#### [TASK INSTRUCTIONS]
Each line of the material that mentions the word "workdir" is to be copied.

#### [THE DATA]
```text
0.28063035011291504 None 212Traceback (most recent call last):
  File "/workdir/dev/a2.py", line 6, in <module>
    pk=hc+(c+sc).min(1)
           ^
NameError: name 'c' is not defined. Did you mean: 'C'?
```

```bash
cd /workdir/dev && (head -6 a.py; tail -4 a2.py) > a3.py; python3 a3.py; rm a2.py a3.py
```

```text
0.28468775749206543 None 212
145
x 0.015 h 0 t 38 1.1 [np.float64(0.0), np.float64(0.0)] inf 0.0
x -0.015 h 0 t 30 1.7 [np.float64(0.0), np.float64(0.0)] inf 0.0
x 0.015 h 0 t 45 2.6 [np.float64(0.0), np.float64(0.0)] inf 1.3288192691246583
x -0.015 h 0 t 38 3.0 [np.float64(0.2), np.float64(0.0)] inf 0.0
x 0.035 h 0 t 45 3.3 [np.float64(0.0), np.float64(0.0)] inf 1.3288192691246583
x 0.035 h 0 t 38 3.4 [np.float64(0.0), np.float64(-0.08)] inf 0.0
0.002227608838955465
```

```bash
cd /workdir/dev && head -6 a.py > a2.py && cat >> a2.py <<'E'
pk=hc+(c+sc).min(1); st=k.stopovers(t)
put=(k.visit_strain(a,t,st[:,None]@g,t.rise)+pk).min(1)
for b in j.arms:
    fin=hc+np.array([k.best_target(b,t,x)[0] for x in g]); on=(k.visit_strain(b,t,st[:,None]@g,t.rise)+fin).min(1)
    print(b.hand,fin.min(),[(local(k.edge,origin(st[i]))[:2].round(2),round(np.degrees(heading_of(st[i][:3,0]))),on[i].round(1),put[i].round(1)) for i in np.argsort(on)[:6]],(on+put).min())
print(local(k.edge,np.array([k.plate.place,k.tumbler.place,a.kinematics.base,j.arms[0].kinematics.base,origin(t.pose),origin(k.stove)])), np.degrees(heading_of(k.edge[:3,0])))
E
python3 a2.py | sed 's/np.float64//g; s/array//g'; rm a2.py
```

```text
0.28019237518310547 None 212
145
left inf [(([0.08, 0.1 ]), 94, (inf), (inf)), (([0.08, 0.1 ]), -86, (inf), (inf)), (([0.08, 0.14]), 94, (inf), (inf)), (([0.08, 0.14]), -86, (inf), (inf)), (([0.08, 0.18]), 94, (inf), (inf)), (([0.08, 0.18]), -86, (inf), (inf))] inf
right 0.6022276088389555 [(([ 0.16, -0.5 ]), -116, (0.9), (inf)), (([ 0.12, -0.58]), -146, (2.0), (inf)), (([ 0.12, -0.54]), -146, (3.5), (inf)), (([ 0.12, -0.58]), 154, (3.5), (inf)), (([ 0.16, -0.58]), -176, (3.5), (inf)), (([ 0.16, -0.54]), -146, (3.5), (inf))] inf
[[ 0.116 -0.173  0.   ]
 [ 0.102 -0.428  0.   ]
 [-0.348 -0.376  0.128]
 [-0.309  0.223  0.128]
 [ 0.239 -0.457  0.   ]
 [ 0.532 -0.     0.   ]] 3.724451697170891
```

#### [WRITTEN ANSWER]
  File "/workdir/dev/a2.py", line 6, in <module>
cd /workdir/dev && (head -6 a.py; tail -4 a2.py) > a3.py; python3 a3.py; rm a2.py a3.py
cd /workdir/dev && head -6 a.py > a2.py && cat >> a2.py <<'E'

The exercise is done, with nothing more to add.